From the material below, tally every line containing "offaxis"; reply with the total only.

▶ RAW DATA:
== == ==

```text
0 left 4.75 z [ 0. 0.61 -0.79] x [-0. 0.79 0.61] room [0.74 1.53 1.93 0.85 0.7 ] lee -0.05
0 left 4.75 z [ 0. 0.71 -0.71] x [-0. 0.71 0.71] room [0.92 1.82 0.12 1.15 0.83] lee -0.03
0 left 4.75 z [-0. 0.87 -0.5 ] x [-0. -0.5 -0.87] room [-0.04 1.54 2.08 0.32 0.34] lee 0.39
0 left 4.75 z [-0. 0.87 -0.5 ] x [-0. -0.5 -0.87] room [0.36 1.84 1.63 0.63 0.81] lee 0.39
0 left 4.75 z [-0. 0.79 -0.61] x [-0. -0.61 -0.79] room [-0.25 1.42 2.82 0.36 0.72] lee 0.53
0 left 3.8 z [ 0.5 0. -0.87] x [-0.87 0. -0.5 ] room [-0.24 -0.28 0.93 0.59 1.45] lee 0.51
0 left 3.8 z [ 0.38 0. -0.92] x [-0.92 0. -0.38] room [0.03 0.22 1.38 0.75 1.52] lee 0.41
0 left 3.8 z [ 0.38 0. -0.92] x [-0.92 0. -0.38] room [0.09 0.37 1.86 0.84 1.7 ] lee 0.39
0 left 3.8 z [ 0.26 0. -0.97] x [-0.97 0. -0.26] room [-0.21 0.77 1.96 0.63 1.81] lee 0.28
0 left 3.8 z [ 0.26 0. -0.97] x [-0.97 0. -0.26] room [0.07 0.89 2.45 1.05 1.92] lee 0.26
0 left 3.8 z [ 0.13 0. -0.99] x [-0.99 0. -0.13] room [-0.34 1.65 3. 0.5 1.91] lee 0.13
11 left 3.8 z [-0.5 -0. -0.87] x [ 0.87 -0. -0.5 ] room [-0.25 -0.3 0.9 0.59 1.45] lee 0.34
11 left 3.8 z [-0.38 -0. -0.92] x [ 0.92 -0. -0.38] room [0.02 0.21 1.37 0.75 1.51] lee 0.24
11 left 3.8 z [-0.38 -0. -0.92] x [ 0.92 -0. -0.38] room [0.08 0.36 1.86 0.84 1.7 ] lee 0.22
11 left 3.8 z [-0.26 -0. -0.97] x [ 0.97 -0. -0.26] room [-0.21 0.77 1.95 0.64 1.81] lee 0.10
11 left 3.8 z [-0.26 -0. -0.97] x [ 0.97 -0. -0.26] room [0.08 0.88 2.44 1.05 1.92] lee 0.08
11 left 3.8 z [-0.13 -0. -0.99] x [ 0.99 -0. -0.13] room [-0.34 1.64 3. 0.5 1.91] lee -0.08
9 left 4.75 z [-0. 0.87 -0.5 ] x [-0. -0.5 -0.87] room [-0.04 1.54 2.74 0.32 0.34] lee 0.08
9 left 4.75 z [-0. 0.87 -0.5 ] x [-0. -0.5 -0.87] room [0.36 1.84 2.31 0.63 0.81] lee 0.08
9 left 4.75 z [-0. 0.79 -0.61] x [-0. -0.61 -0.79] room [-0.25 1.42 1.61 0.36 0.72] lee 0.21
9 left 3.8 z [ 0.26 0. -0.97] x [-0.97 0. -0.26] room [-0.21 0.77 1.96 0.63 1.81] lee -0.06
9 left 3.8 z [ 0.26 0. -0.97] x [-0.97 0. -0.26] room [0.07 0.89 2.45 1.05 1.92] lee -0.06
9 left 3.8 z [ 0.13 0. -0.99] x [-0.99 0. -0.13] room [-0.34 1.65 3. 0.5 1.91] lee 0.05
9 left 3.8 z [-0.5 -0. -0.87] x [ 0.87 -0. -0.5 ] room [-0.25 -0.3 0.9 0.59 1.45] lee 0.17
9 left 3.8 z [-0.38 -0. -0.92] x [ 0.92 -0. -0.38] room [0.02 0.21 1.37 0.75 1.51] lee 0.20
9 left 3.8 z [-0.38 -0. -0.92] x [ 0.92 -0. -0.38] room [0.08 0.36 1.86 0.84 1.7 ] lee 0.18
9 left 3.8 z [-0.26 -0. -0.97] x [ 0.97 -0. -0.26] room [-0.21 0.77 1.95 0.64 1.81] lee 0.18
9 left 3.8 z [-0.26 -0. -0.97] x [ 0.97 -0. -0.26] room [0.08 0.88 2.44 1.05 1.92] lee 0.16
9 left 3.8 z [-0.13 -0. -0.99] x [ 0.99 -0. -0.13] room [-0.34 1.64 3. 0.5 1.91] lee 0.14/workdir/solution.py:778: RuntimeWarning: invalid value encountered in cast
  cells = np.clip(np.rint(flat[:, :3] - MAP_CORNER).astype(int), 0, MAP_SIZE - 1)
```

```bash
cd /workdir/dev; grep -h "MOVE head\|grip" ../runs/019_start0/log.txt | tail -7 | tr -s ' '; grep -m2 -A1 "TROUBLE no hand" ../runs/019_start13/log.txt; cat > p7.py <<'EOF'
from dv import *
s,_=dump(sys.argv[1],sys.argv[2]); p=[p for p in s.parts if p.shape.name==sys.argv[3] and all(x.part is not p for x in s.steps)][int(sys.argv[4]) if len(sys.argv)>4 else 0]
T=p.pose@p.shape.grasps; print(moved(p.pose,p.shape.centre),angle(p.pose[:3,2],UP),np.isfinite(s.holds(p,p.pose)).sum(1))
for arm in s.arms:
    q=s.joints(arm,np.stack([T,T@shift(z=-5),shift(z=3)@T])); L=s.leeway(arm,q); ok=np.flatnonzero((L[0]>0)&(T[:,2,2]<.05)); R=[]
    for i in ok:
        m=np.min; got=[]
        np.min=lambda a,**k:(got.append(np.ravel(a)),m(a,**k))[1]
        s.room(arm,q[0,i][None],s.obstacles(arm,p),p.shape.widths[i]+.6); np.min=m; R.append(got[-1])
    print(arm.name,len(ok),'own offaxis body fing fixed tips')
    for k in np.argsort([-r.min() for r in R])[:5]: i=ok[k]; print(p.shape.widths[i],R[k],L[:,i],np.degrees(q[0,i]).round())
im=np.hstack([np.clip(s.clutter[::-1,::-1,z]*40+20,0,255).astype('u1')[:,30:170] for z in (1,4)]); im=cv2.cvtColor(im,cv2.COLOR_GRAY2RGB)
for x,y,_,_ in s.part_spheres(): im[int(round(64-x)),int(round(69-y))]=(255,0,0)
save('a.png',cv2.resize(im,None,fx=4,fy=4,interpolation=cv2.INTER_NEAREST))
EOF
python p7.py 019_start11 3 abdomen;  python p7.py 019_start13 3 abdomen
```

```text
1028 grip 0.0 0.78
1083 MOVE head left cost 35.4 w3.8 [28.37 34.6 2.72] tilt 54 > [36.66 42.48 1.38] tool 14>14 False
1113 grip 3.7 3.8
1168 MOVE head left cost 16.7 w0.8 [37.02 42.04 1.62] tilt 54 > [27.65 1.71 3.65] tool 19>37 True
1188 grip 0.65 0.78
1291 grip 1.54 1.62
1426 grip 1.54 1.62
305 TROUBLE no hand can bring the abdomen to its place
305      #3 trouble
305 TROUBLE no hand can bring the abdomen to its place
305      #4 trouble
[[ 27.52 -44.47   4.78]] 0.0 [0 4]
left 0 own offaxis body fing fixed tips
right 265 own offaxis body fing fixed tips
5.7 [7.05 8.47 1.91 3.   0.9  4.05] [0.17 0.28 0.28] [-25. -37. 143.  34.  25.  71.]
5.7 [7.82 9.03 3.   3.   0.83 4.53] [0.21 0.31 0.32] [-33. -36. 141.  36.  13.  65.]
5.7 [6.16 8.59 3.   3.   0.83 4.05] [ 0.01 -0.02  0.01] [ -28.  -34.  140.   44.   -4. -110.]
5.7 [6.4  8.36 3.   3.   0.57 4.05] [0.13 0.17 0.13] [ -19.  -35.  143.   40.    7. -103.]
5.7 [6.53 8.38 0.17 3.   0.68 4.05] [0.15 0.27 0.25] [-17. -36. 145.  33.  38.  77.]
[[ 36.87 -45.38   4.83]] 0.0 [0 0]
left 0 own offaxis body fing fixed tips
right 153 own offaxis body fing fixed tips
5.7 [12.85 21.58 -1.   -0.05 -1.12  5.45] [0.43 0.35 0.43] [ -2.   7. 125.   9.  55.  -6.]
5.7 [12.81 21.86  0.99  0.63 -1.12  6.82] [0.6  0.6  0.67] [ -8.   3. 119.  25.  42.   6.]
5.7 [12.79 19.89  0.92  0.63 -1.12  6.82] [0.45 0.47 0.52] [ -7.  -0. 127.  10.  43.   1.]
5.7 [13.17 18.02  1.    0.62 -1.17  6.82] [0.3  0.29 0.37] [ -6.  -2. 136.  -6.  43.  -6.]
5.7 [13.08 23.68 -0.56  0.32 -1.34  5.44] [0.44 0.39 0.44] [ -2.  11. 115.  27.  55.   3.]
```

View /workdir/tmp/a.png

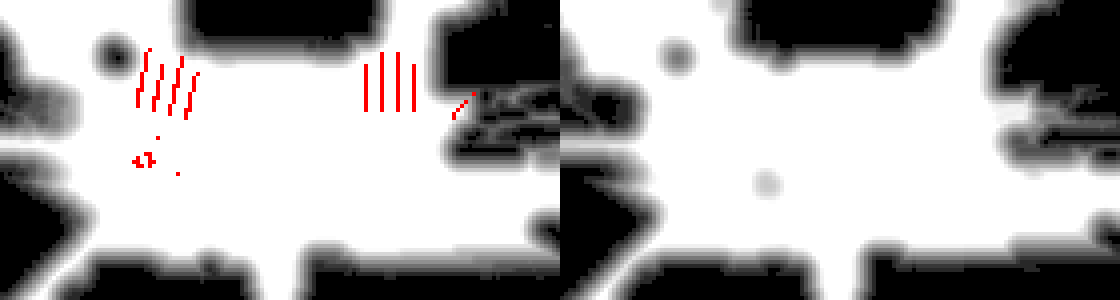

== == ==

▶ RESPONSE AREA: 5